The Japanese navy, along with the United States and other Pacific countries, made regular patrols in the area not only to show that they were not shy about operating so close to Russian shores, but to plot and observe all the military activity and listen in to the variety of electronic signals being broadcast in the area. The Russian Pacific Fleet had a major submarine and naval aviation base at Petropavlovsk-Kamchatsky, about three hundred miles south, with Delta-III nuclear ballistic-missile submarines and Akula attack submarines, Tupolev-142 naval attack bombers, and Mikoyan-Gureyvich-31 long-range interceptors based there. In fact, the Ashigara had made a weeklong port call to Petropavlovsk-Kamchatsky naval base and had been warmly welcomed by the Russians. But the Ashigara’s objective on this part of the cruise was three hundred miles north of Petropavlosk-Kamchatsky: the Klyuchi Test Range, an isolated part of the northern Kamchatka Peninsula, heavily instrumented and used to record the accuracy of reentry warheads carried aloft by intercontinental ballistic missiles launched from western Russia.
A lot of activity had been observed in and around the Klyuchi Test Range in recent weeks. The United States made regular ship and air patrols of the test range, and the long-range COBRA DANE radar at Eareckson Air Station on Shemya Island also kept watch, but since the Ashigara was already in the area, it was diverted to cruise the area and observe.
Instead of reentry vehicles, the crew of the Ashigara were observing numerous fighter sorties in the Klyuchi Test Range. Yelizovo Airfield at Petropavlovsk-Kamchatsky had a regiment of MiG-31 “Foxhound” supersonic fighters, designed to intercept lowflying bombers and cruise missiles hundreds of miles from shore at over twice the speed of sound. The MiGs were not dogfighters, but instead used large, powerful radars to launch advanced radar-guided air-to-air missiles…except the MiGs in the Klyuchi Test Range weren’t practicing attacking bombers, but were simply cruising out to the range, climbing steeply, then heading back to Yelizovo.
The Ashigara soon found out what the MiGs were up to. As the captain and combat officers of the Japanese destroyer watched in fascination, one MiG-31 accelerated to over two and a half times the speed of sound, then made a steep climb. The fighter roared to over sixty-five thousand feet at just over the speed of sound, then released a single missile slung under its belly centerline stores station.
The missile was a 50N8 Graza, or “Storm,” long-range surface-to-air missile, modified as an air-launched antisatellite weapon.
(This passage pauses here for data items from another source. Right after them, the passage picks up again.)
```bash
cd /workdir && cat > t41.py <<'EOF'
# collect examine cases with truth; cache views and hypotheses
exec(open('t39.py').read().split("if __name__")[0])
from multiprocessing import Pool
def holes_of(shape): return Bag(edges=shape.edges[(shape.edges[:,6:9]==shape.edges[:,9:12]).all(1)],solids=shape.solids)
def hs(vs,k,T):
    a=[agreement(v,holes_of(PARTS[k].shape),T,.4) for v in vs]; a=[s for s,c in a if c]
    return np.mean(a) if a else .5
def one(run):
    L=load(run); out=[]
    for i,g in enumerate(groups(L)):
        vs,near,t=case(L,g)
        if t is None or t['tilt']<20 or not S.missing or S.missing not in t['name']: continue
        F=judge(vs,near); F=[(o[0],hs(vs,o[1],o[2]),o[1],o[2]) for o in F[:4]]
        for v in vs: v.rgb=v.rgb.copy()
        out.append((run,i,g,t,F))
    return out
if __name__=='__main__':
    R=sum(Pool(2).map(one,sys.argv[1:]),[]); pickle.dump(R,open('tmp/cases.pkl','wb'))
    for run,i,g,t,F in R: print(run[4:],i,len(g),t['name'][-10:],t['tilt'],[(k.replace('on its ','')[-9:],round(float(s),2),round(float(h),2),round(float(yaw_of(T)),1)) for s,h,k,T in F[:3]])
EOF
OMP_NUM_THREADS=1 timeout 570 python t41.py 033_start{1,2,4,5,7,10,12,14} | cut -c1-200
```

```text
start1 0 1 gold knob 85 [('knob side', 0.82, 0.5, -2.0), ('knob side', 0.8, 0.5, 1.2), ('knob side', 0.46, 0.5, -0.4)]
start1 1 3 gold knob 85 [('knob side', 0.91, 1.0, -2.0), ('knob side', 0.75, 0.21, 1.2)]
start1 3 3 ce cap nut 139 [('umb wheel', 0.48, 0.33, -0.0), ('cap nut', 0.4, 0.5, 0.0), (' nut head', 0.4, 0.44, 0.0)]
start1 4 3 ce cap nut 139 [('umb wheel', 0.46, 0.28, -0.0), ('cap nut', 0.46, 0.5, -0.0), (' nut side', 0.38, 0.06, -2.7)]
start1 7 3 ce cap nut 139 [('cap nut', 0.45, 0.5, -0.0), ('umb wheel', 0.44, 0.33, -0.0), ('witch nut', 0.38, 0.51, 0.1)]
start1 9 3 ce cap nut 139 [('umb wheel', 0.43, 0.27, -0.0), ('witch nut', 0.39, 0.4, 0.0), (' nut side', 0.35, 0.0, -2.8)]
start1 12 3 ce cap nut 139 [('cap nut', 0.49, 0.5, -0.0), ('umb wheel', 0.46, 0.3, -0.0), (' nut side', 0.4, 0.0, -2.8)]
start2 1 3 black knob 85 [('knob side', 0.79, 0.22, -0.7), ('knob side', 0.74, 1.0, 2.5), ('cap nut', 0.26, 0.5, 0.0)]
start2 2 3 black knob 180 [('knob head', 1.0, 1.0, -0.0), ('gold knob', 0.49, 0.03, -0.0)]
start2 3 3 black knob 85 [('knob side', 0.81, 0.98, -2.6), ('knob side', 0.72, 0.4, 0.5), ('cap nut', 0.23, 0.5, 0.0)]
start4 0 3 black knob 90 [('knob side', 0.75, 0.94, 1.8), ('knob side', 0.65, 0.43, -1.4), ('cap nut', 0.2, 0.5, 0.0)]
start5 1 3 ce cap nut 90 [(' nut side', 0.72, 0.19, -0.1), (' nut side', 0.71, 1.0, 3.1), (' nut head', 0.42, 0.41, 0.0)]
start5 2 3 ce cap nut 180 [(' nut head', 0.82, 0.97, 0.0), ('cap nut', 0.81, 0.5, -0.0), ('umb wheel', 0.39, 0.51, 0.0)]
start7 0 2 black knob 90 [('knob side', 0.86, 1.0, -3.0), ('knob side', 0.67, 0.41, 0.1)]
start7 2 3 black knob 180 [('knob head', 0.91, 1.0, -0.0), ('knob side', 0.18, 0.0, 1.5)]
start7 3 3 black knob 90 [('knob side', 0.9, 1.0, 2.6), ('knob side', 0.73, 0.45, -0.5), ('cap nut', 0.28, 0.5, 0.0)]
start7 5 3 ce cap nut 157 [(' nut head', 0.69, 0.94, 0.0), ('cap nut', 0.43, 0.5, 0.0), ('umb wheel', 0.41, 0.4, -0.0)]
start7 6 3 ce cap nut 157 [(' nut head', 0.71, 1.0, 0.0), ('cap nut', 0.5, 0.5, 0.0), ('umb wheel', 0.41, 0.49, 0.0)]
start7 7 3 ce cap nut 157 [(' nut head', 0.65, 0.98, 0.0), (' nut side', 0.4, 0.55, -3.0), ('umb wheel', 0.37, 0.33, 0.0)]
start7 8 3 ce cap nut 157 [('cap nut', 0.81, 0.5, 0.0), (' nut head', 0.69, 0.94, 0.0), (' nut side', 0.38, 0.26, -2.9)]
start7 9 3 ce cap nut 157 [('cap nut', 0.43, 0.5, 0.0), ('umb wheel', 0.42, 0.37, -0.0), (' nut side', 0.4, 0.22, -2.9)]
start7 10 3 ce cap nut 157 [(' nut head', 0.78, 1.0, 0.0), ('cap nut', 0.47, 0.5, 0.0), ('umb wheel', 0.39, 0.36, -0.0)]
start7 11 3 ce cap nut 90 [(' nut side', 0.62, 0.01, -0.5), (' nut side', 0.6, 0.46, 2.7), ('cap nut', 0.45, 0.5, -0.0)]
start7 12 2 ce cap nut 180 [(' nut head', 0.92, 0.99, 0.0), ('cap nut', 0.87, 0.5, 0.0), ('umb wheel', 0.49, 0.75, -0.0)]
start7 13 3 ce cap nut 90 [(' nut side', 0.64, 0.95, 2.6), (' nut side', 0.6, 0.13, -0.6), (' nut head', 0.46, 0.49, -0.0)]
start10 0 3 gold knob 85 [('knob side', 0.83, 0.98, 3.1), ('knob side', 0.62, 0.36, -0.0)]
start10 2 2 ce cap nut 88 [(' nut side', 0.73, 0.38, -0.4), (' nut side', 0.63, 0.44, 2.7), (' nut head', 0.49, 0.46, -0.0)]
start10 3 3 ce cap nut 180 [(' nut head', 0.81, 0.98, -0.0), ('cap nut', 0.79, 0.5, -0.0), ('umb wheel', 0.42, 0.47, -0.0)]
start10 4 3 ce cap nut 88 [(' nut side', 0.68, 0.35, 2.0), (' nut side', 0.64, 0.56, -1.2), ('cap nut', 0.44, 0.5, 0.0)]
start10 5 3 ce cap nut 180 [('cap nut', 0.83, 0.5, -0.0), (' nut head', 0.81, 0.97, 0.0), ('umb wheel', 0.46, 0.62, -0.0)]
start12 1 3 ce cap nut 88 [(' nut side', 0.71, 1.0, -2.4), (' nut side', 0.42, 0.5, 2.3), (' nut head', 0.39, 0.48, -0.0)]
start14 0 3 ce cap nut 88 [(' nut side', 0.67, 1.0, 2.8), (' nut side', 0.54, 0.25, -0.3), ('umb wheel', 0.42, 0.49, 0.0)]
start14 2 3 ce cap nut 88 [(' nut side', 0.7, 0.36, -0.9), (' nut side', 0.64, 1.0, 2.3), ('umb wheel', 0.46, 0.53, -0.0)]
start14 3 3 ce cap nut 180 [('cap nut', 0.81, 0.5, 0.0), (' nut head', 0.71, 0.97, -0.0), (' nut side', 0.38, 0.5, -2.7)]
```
The Russian antisatellite missile climbed quickly on its first-stage motor for about fifteen seconds, climbing to over 200,000 feet, then coasted for a short period as it dropped its first-stage motor section. The second stage ignited moments later, and the missile quickly climbed to five hundred miles’ altitude before the second stage separated.
Because it did not have enough speed to enter Earth’s orbit, the third stage began to descend. At four hundred miles’ altitude, the third stage separated, leaving the kill vehicle to continue the descent. Using short blasts of hydrazine, it adjusted its course using inertial, GPS, and datalink course guidance; then, as it closed in on its target, it used its own radar for precise terminal guidance. It scored a direct hit on a deactivated Yantar-4K2 target reconnaissance satellite just minutes later.
MEMORIAL CHAPEL, STANFORD UNIVERSITY, PALO ALTO, CALIFORNIA
LATER THAT AFTERNOON
“I’d like to conclude with these words,” Vice President Ken Phoenix said. “It was found written on a slip of paper in a trench in Tunisia during the battle of El Agheila during World War Two, but it is just as appropriate here today as we honor the memory and the extraordinary life of First Lieutenant Jeffrey McCallum, U.S. Space Defense Force. It read: ‘Stay with me, God. The night is dark, the night is cold: my little spark of courage dies. The night is long; be with me, God, and make me strong.’ Rest in peace, Lieutenant. Job well done.”
After the service concluded, the vice president followed along with the pastor and family members as the pallbearers wheeled the casket to the front of the chapel, and then the Air Force honor guard carried the casket to the waiting hearse. The family had requested that the burial at Holy Cross Cemetery in Menlo Park be for family only, so the vice president waited at the bottom of the steps as the hearse and cars for the family departed. He greeted hundreds of students, faculty, and other mourners who had attended the service, then was escorted to his armored Cadillac limousine.